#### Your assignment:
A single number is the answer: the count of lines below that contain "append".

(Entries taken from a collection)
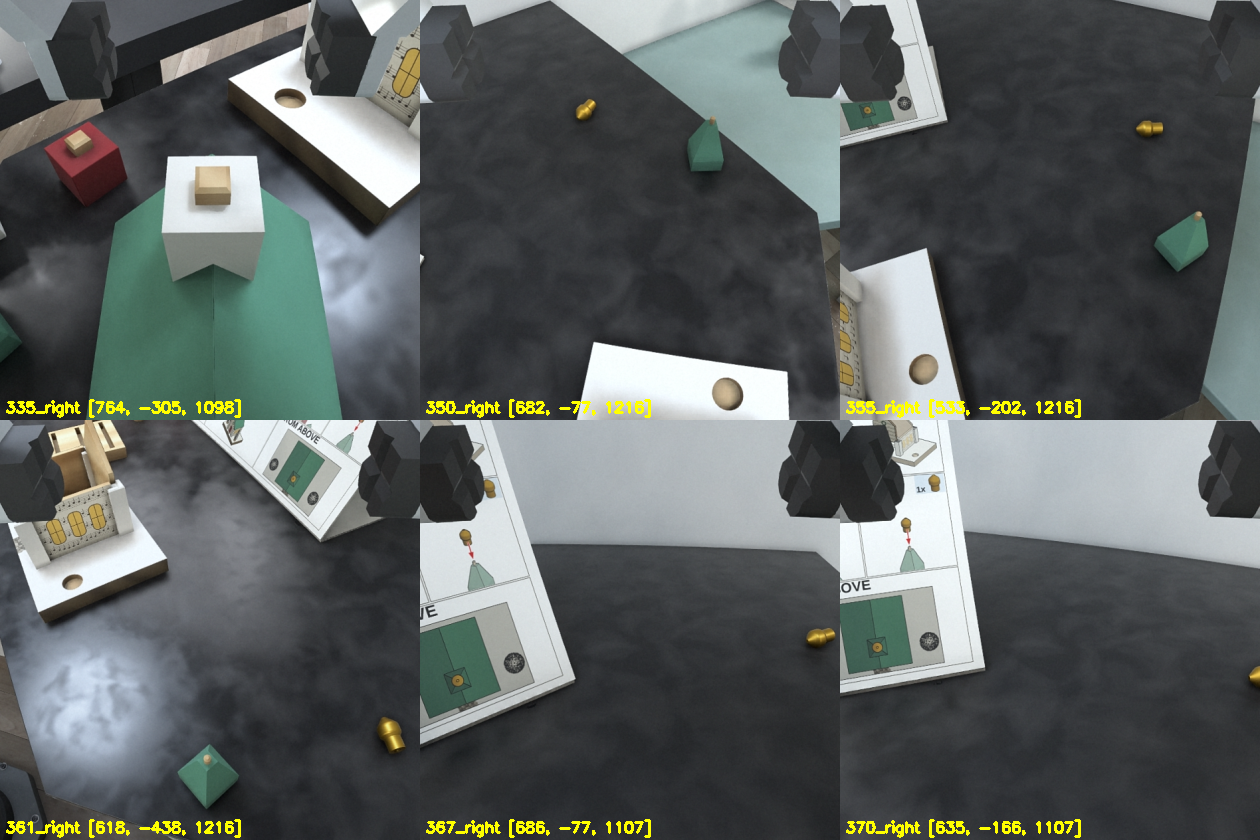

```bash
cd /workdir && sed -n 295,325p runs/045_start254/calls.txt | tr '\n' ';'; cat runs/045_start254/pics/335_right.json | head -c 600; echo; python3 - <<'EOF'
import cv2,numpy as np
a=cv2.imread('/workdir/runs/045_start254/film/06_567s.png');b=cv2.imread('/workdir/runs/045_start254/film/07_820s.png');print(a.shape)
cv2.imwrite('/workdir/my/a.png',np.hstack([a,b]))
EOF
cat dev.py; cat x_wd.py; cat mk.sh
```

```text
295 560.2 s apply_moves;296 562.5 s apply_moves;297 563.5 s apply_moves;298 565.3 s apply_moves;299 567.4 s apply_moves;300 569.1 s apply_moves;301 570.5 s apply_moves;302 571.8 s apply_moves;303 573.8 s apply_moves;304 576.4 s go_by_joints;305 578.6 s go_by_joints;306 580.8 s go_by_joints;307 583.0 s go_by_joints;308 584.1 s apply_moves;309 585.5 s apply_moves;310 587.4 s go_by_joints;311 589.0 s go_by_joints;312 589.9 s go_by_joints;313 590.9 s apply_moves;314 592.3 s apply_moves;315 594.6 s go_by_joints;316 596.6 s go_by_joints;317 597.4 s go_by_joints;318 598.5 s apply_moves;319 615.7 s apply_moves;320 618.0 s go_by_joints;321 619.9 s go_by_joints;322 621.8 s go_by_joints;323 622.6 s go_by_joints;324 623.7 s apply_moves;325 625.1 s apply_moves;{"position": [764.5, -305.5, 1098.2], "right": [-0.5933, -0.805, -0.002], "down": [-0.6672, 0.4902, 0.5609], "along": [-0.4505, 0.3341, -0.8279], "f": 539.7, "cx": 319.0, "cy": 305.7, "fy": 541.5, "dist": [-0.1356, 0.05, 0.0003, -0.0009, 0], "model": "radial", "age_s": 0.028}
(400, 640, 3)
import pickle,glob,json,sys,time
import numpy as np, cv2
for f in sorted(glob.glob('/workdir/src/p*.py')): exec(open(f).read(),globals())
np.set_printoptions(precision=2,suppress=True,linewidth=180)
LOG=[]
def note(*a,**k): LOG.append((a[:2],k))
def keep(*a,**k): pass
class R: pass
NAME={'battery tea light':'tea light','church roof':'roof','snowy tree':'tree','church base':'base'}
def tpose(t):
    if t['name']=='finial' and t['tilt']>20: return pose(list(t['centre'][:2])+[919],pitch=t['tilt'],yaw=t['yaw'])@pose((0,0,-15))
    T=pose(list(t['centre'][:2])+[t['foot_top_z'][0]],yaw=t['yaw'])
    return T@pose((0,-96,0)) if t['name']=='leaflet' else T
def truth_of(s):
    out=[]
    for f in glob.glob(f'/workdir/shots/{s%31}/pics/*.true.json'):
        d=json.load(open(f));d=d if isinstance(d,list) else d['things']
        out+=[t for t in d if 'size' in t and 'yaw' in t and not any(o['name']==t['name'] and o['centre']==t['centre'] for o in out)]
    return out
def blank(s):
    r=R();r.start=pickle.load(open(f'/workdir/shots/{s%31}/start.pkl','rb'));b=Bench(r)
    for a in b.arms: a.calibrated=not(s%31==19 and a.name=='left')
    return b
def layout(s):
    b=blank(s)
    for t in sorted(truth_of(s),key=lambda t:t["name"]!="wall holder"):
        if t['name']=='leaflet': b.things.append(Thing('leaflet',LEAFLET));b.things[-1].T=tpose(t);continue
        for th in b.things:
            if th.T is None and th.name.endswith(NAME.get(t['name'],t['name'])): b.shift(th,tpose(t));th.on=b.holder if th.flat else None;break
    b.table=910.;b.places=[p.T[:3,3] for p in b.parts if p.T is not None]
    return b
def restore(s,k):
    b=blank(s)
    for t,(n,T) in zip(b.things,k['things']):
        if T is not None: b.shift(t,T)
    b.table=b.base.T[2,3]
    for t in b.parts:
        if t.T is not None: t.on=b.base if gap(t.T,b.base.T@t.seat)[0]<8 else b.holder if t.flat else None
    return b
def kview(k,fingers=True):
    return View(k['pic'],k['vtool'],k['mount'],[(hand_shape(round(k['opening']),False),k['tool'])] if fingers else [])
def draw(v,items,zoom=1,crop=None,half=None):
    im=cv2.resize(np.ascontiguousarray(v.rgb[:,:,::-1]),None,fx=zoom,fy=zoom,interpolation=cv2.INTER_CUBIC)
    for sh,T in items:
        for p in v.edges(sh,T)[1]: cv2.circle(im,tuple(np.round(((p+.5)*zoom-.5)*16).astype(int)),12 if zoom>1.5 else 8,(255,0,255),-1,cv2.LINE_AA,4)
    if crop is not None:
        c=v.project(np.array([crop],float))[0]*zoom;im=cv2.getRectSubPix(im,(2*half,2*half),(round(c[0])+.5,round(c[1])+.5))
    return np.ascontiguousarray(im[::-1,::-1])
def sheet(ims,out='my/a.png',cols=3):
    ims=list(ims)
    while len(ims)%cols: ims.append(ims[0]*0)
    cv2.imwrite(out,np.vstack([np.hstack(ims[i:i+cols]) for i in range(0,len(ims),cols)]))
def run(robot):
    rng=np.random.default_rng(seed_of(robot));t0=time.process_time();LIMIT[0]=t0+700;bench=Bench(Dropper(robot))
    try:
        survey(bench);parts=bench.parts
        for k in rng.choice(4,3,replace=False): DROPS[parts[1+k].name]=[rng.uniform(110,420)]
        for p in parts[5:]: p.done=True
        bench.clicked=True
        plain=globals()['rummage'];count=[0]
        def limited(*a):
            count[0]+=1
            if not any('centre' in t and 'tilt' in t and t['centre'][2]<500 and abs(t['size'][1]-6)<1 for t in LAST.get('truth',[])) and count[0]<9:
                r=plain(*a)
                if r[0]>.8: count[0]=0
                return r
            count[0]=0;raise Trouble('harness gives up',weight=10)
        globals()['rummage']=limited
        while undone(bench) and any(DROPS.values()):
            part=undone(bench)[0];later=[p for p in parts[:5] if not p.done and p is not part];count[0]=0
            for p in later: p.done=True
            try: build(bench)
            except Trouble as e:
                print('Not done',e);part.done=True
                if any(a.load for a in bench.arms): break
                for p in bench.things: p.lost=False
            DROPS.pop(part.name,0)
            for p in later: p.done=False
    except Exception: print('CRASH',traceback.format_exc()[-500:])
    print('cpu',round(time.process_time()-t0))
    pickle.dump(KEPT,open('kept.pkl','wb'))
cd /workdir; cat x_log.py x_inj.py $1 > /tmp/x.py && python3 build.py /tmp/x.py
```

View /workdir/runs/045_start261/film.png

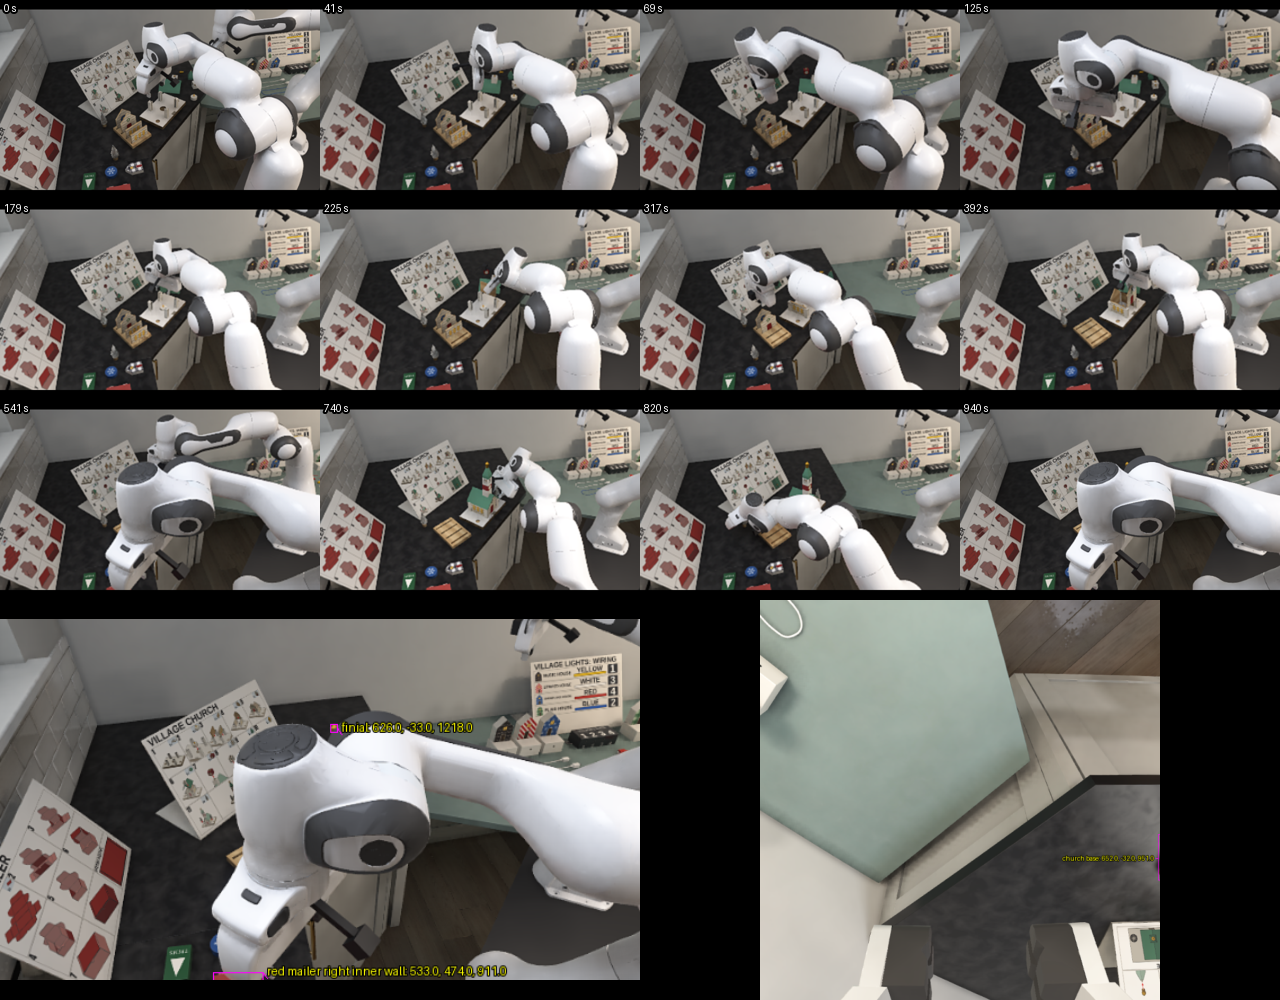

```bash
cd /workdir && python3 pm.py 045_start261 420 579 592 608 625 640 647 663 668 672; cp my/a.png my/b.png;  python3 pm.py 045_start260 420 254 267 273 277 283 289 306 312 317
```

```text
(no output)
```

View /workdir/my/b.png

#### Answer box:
3